Impaired CHD6 function links misregulation of autophagy and DNA damage response to premature ageing [RNA-Seq]

Members of the Chromodomain-Helicase-DNA binding (CHD) protein family are chromatin remodelers critically implicated in human pathologies. CHD6 is the least studied member of this family, and we were motivated to dissect its in-cell roles by discovering a mutated CHD6 allele in a patient suffering from the rare Hallermann-Streiff premature aging syndrome (HSS). We generated isogenic iPSC lines carrying (or not) this single point mutation in the CHD6 SANT/SLIDE domain, which allow studying HSS-relevant cell identities. Using these lines, we show for the first time that CHD6 binds the promoters of a cohort of autophagy and stress response genes across cell types. This CHD6 mutation impairs its ability to recruit co-factors and regulate genes in response to DNA damage and autophagy stimulation, thus leading to accumulation of unresolved DNA damage burden. By combining genomics and functional assays, we describe a molecular mechanism underlying chromatin control of autophagic flux and genotoxic stress surveillance that is broadly applicable to human cell types and can explain HSS establishment.

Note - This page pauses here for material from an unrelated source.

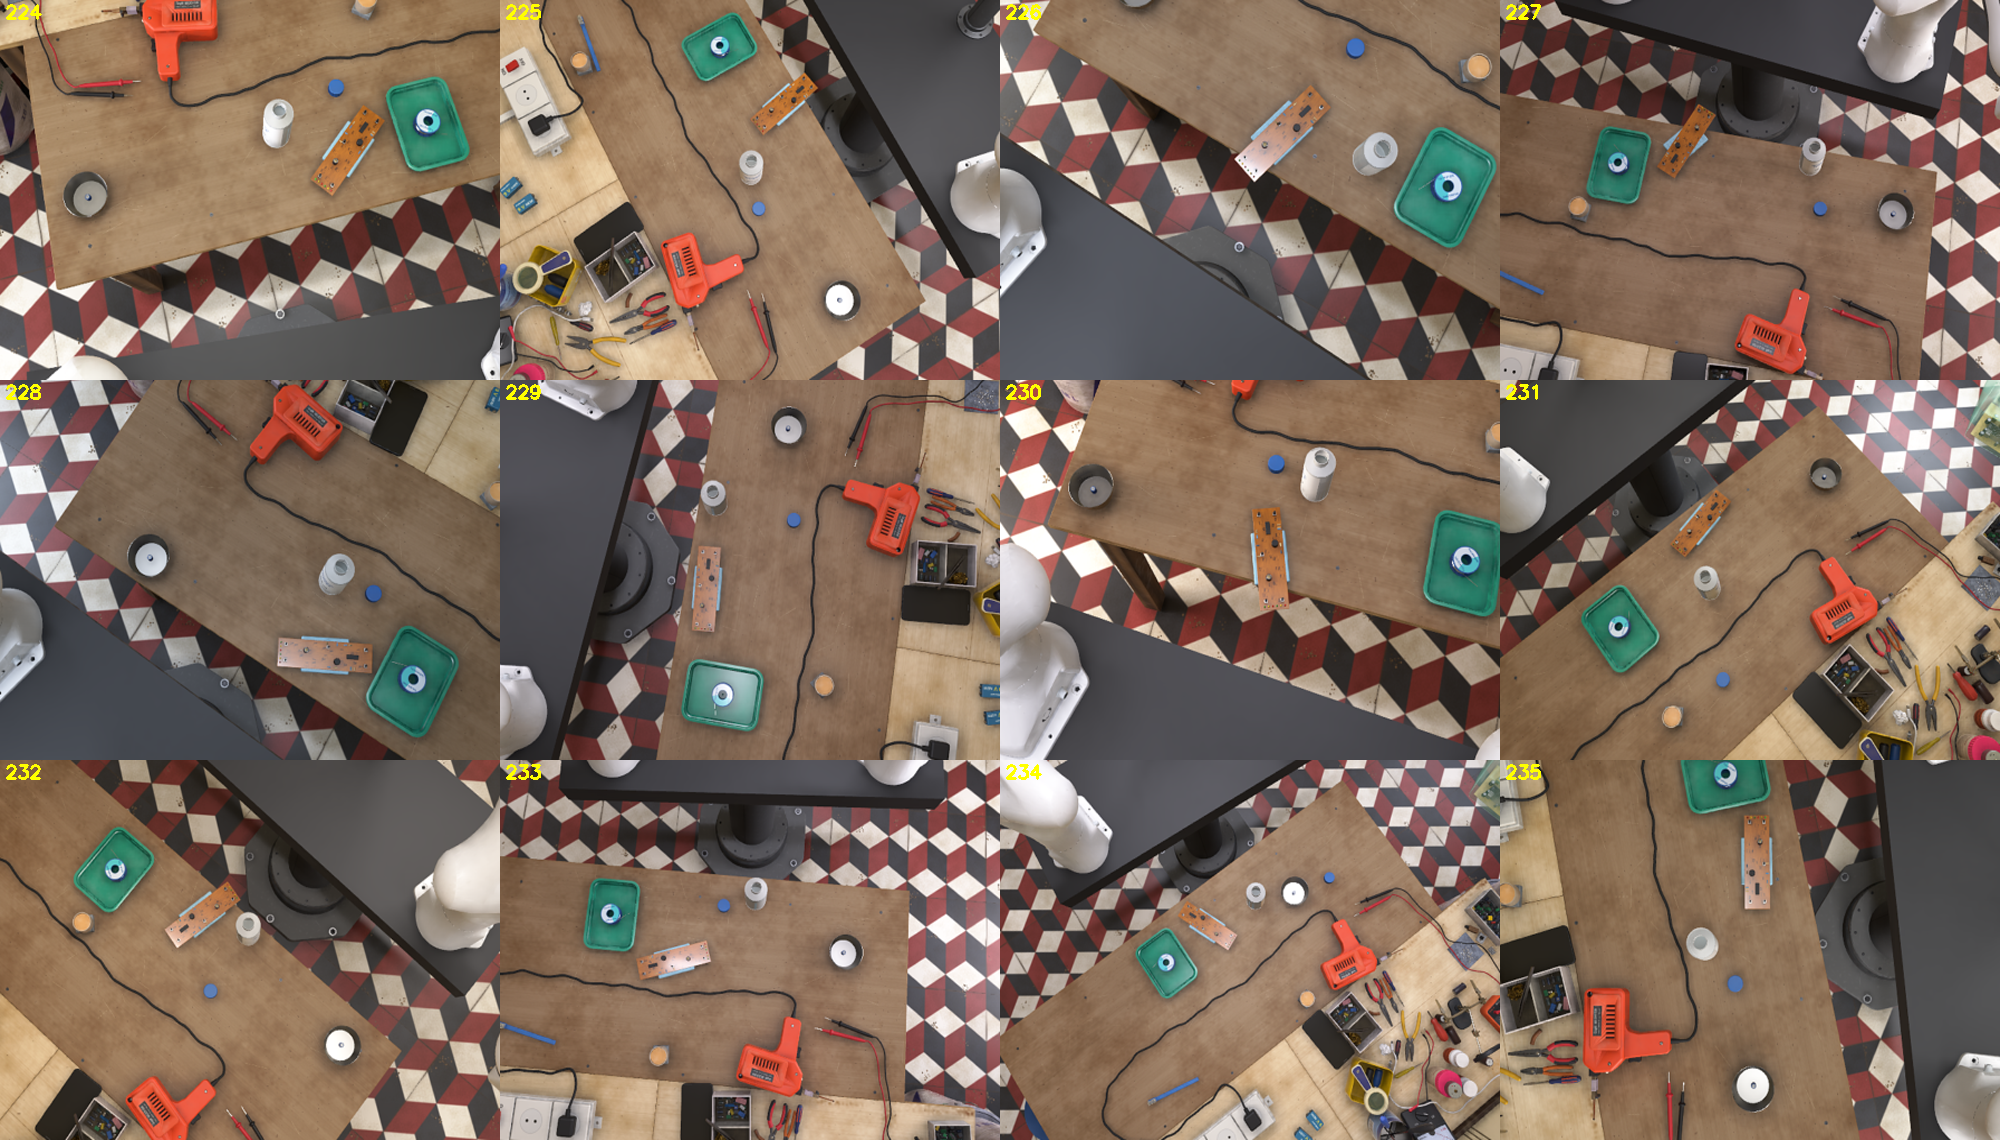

染色质解旋酶DNA结合（Chromodomain-Helicase-DNA binding, CHD）蛋白家族的成员均为染色质重塑因子，在人类疾病发生发展中扮演关键角色。CHD6是该家族中研究程度最低的成员，我们在一名罹患罕见霍尔曼-斯特里夫早衰综合征（Hallermann-Streiff premature aging syndrome, HSS）的患者体内发现了突变的CHD6等位基因，由此着手解析其在细胞内的功能角色。我们构建了携带（或不携带）CHD6 SANT/SLIDE结构域单点突变的同基因诱导多能干细胞（induced pluripotent stem cell, iPSC）系，该细胞模型可用于研究与HSS相关的细胞身份特征。利用这些细胞系，我们首次证实CHD6可在多种细胞类型中结合一批自噬相关基因与应激反应基因的启动子区域。该CHD6突变会削弱其招募辅因子以及响应DNA损伤与自噬刺激以调控基因表达的能力，进而导致未修复的DNA损伤负荷积累。通过整合基因组学与功能实验手段，我们阐明了染色质调控自噬流与遗传毒性应激监测的分子机制，该机制可广泛适用于人类各类细胞研究，并可解释HSS的发病机制。